Execs share upbeat outlook on future biz environment
Editor's Note: The 20th National Congress of the Communist Party of China is to start a new chapter in the saga of reform and opening-up that energized the Chinese economy over the last four decades and made it the world's second-largest. It also sets the tone for improving the business environment for global firms, big and small, operating in the country. China Daily publishes a series of Q&As with business executives from leading MNCs featuring their outlook for the Chinese economy as well as their hopes for the future prospects of their businesses in China.
Q1 Against the backdrop of a much-troubled global economy, how will China's economy likely perform going forward, given that it has already made immense contributions to the tasks of stabilizing both the global supply chain and the world economy?
MUKUND: We all know that Mother Earth has gone through many challenges over the past few years. As the world's second-largest economy, China has shown an amazing ability to actively face external disturbances and quickly adapt to the new normal. Its government organization is strong and orderly, its people united and optimistic, and its business environment vigorous and dynamic — this is the observation and experience of Benchmark ESG in its over 10 years of operation in China. In the future, China's economy will undoubtedly continue to maintain steady development and release more energy on the world stage.
WU: China remains one of the vital engines for global economic recovery. China's economic stability and sustainable growth are the biggest contributions to the stability of the world economy and global supply chain.
Despite challenges and pressures, the Chinese economy remains robust with strong resilience and ample potential. Economic performance will continue to improve along with a package of pro-growth policies put into practice.
DHL Express firmly supports trade liberalization and has been active in contributing to stabilizing supply chain logistics by making investments to expand service infrastructure and adding air capacity in China.

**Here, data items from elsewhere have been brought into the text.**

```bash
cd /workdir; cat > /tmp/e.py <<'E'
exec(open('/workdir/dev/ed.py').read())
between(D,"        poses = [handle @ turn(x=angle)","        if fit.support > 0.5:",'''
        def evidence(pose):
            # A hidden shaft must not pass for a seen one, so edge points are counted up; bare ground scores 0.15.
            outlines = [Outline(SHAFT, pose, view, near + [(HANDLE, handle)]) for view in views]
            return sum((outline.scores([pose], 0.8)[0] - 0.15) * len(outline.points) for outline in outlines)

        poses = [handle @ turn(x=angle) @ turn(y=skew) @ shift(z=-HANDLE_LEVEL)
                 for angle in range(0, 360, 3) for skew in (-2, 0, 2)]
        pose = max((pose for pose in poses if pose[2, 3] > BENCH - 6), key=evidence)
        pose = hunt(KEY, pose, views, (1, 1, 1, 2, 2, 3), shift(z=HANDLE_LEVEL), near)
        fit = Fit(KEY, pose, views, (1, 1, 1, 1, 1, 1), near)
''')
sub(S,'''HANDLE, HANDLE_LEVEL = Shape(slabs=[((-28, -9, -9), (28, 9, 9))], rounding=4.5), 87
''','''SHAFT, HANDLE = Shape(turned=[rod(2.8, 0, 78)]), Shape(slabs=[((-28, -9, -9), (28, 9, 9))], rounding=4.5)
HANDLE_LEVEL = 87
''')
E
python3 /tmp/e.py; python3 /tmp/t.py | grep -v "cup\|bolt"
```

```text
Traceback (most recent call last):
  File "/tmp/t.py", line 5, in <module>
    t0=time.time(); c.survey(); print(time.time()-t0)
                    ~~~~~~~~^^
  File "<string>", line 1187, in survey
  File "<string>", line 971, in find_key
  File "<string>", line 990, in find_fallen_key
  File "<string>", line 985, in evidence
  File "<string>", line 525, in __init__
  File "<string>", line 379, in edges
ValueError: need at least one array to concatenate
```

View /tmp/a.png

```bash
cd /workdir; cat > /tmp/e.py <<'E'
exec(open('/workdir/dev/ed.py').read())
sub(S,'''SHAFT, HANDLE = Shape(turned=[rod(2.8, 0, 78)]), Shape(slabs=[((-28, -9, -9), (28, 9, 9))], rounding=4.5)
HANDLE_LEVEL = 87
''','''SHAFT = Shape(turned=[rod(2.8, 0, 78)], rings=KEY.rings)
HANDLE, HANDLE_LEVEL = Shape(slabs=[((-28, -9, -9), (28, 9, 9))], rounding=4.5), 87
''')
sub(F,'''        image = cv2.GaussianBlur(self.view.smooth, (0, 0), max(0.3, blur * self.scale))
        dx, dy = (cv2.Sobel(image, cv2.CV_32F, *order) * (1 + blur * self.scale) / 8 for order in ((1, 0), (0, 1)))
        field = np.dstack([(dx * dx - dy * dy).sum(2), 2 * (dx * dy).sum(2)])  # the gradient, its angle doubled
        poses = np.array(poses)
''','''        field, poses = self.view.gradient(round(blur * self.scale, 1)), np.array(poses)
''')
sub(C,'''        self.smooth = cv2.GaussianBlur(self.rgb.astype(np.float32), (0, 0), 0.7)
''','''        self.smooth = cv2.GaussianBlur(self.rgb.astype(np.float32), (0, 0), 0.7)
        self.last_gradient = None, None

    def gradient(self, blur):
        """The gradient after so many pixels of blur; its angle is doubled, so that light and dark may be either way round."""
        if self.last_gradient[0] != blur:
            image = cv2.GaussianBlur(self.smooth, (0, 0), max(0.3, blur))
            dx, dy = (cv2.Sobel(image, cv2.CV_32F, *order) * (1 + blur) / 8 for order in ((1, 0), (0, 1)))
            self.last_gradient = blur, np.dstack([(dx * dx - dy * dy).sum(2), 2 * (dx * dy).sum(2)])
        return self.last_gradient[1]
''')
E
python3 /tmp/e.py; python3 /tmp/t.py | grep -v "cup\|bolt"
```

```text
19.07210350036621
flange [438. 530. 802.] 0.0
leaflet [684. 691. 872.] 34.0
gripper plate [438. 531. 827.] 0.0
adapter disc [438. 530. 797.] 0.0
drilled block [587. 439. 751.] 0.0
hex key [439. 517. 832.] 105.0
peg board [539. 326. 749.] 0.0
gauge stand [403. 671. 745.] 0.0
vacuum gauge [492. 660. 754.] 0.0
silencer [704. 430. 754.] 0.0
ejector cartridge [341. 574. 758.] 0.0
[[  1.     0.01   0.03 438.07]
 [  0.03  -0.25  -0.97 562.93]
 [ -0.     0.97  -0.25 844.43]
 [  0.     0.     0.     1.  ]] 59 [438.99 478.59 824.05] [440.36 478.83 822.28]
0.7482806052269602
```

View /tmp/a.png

BURRAGE: China is the world's second-largest economy and plays a very important role in the global supply chain. China's economy has shown great resilience during and after the peak of the COVID-19 pandemic and it is expected to continue growing. For now and in the future, with China transitioning to a more innovative and sustainable development model, we expect to see many opportunities arise from the upgrading of the economy. That provides foreign investors and companies such as Hays with opportunities to develop together with China's economy. From our perspective as a global expert in recruitment, China is a massive market and there are a great number of jobs out there for us to locate and consult on.
DEPOUX: The Chinese production system has shown quite extraordinary resilience in the second half of 2020 and 2021. This has continued to 2022, even though it was disturbed by COVID-19 resurgences. The Chinese supply chain has modernized in 2021 thanks to accelerated investment in automation and digitalization, financed by the surge in demand. Yet, the situation going forward in 2023 is going to be different because the global economy is slowing down due to inflation, tightening monetary policies and the impact of high energy prices. International demand may weaken Chinese exports, but there is also a scenario by which energy shortages cause disruptions in industrial chains such as chemicals and commodities in Europe. China's production system may, again, be able to stabilize the global supply chain by picking up the demand that cannot be met in Europe.
BOZEC: We remain confident in China's economy, as China continues to be an important driving force for global development and prosperity. We have forged strong ties with our Chinese partners over our two decades in the market. We look forward to meeting and working with new partners as well as our existing network, and creating more value while contributing to China's economic growth.